Silvio de Abreu conta como foi escrever as dramáticas cenas da volta de Danilo em Passione. Com o auxílio de pesquisa, o novelista mergulhou no mundo dos viciados em crack para criar cenas próximas da realidade.

Qual a sua avaliação sobre as cenas da volta do Danilo?
Acho que as cenas não poderiam estar mais próximas à realidade. O Danilo está sujo, largado, completamente entregue às drogas. A caracterização do Cauã foi perfeita. O Profissão Repórter mostrou de uma maneira muito sensível como é o mundo na Cracolândia, como vivem aquelas pessoas que não conseguem se libertar do vício, que passam meses lá sem voltar para casa e são procuradas por familiares e amigos. Dá pra ver perfeitamente o Danilo ali. As cenas estão muito reais, muito perto daquilo tudo. O telespectador vai ter uma noção bastante aproximada do que o crack é capaz de fazer com uma pessoa.
Você recebeu algum direcionamento, ajuda de um profissional, para escrever este tipo de cena?

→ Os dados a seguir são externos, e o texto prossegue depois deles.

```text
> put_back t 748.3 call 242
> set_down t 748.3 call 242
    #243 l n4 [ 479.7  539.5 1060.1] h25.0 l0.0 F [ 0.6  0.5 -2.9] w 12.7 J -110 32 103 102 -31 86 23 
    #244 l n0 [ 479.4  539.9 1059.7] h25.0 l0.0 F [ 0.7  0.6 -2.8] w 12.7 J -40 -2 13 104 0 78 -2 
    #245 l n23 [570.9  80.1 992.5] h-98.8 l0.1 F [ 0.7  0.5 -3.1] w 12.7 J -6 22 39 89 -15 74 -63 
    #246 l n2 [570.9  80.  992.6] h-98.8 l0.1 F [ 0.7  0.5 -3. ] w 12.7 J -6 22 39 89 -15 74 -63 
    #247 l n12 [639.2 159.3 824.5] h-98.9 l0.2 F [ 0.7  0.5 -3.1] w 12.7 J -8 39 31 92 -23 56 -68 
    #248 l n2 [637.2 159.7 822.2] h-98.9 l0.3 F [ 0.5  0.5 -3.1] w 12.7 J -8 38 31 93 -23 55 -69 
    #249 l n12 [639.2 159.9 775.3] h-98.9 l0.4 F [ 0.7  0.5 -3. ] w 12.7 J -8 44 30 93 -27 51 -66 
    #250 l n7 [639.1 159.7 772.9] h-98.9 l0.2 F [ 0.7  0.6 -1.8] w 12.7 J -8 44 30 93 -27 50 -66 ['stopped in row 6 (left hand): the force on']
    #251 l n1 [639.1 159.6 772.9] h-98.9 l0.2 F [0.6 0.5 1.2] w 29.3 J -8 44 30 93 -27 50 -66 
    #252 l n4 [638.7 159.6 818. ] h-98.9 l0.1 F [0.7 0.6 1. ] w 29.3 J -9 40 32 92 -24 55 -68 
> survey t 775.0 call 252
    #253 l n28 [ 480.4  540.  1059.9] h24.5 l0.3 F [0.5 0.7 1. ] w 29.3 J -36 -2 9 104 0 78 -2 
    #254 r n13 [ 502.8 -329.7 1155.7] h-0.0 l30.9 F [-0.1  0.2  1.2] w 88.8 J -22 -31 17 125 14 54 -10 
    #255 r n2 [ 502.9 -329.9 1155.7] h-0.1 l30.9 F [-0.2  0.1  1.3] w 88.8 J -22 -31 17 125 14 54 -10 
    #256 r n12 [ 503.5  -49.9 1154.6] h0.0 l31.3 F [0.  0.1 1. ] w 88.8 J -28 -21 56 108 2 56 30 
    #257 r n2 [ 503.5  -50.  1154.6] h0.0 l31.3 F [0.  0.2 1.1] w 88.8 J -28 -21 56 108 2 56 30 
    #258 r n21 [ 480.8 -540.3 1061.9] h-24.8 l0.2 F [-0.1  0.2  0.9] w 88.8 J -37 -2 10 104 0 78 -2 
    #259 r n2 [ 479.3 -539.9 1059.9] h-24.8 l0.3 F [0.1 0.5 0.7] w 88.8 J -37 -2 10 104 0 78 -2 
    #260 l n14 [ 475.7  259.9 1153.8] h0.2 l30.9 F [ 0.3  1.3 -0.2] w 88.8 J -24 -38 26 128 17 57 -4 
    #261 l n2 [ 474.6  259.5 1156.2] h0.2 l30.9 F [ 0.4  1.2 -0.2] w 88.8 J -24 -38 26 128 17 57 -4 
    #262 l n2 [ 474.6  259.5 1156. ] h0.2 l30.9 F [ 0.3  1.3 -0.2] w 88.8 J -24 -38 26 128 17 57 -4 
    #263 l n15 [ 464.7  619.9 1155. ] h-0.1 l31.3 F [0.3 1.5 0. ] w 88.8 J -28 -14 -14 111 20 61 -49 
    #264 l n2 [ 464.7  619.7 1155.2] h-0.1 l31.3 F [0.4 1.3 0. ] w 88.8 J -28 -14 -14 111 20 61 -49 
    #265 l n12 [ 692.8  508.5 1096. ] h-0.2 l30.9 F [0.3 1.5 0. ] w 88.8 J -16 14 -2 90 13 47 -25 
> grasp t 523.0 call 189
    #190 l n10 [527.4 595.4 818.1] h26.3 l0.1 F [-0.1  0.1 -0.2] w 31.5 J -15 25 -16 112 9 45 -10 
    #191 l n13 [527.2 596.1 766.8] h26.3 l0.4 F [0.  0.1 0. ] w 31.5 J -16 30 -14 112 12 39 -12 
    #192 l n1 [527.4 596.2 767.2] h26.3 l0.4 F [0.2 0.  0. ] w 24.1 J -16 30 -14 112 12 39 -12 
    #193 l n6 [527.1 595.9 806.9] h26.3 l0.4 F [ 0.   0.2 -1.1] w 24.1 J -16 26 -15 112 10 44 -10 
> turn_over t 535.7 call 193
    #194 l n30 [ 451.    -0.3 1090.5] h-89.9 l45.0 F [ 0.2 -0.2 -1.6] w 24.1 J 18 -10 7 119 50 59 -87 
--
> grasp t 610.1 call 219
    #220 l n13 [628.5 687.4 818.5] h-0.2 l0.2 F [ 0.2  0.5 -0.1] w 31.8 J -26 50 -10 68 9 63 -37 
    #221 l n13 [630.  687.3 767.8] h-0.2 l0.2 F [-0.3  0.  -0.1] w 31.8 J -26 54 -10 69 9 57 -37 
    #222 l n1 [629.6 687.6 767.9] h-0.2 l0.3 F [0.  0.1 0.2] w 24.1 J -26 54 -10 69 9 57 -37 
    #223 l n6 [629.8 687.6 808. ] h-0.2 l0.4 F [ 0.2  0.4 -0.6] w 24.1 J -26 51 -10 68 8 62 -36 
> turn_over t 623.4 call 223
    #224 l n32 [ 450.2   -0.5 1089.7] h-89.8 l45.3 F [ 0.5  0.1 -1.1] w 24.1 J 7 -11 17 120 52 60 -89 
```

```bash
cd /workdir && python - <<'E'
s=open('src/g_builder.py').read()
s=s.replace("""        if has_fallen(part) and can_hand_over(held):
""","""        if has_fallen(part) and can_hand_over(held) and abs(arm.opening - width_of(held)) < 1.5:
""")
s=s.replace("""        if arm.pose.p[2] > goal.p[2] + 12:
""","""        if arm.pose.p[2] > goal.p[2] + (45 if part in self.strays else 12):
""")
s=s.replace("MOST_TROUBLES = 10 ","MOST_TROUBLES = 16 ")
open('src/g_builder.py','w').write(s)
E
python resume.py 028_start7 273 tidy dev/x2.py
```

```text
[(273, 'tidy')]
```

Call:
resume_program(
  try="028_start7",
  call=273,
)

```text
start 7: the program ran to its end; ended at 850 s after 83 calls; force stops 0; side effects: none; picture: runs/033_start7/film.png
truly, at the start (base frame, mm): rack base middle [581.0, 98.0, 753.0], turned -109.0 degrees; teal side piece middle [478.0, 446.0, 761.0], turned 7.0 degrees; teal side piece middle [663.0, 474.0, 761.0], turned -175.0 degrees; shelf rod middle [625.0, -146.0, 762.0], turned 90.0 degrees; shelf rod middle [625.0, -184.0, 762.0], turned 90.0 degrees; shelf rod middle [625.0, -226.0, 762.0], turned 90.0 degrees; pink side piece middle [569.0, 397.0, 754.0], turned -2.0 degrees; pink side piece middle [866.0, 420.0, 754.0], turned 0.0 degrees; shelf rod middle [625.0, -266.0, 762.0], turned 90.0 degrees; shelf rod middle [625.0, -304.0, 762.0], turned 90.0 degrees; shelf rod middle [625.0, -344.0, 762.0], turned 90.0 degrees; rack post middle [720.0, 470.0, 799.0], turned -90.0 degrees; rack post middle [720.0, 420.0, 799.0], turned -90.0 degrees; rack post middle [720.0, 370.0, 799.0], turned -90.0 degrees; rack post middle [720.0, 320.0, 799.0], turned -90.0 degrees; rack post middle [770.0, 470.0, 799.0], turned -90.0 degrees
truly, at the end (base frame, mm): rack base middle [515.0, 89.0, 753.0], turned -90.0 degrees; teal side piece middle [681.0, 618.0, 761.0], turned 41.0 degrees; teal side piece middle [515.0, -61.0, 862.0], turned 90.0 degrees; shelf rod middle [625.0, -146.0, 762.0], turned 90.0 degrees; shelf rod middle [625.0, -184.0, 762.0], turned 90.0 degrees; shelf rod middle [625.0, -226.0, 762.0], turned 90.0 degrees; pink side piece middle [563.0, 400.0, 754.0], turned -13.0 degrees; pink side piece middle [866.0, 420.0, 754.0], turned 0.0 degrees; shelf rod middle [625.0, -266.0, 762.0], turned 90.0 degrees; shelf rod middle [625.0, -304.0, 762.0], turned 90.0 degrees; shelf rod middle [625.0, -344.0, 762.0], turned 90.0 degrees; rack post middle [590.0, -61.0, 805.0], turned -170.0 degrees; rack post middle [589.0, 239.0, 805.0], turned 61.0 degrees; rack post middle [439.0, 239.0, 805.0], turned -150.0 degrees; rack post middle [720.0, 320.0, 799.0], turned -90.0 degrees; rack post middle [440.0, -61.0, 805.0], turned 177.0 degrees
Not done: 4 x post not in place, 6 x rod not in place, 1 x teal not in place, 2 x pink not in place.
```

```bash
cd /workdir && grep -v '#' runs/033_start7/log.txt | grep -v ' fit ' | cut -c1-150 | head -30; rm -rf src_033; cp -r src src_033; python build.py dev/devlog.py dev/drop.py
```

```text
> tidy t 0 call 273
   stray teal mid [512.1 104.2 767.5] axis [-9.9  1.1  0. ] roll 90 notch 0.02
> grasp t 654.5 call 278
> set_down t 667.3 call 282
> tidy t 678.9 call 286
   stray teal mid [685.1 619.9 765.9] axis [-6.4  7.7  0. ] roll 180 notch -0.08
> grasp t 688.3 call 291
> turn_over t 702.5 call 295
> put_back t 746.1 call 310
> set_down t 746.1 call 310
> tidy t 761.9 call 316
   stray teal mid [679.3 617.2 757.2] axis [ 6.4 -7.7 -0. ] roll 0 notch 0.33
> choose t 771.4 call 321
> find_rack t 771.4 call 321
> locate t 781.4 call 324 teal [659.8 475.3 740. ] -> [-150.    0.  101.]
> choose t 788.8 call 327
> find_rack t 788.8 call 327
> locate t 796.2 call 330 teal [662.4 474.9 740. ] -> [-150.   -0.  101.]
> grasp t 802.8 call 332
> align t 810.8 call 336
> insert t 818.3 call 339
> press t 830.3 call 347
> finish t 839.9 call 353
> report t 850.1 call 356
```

Fiz pesquisa. Para escrever cenas de um tema tão real como as drogas, não dá para tirar tudo da própria cabeça. Tinha e continuo tendo uma preocupação muito grande em tratar desse assunto de uma maneira muito real, muito humanizada. O Danilo está entregue às drogas mesmo, a família dele está sofrendo mesmo. Eu queria que as cenas se aproximassem de quem sofre direta e indiretamente com o vício.
Você achou a cena do Danilo pesada?
O que é pesado é o tema. O mundo das drogas não é algo que se aborde de maneira fácil. Se estamos tratando de drogas na novela, temos que tentar aproximar o telespectador desse mundo para que ele se convença de que aquele personagem realmente está passando por tudo aquilo. Apesar de ser uma ficção, há muitas coisas em uma novela que fazem parte da vida do telespectador e a droga é uma delas. Não dá para querer "maquiar" um vício que destrói com a vida de muita gente.
Você acredita que abordando este problema, consegue dar um cunho social a trama?
Claro que sim. Quantas pessoas não passam pelo mesmo, não se entregam ao crack, não somem de casa, não recebem apoio da família e se internam para recuperar-se? Quantas pessoas não estão envolvidas nisso direta e indiretamente? Quantos telespectadores não vão se identificar com o problema do Danilo de alguma maneira? O que pretendemos passar é que a recuperação é lenta e dolorosa, mas que é possível, com o apoio da família e de amigos.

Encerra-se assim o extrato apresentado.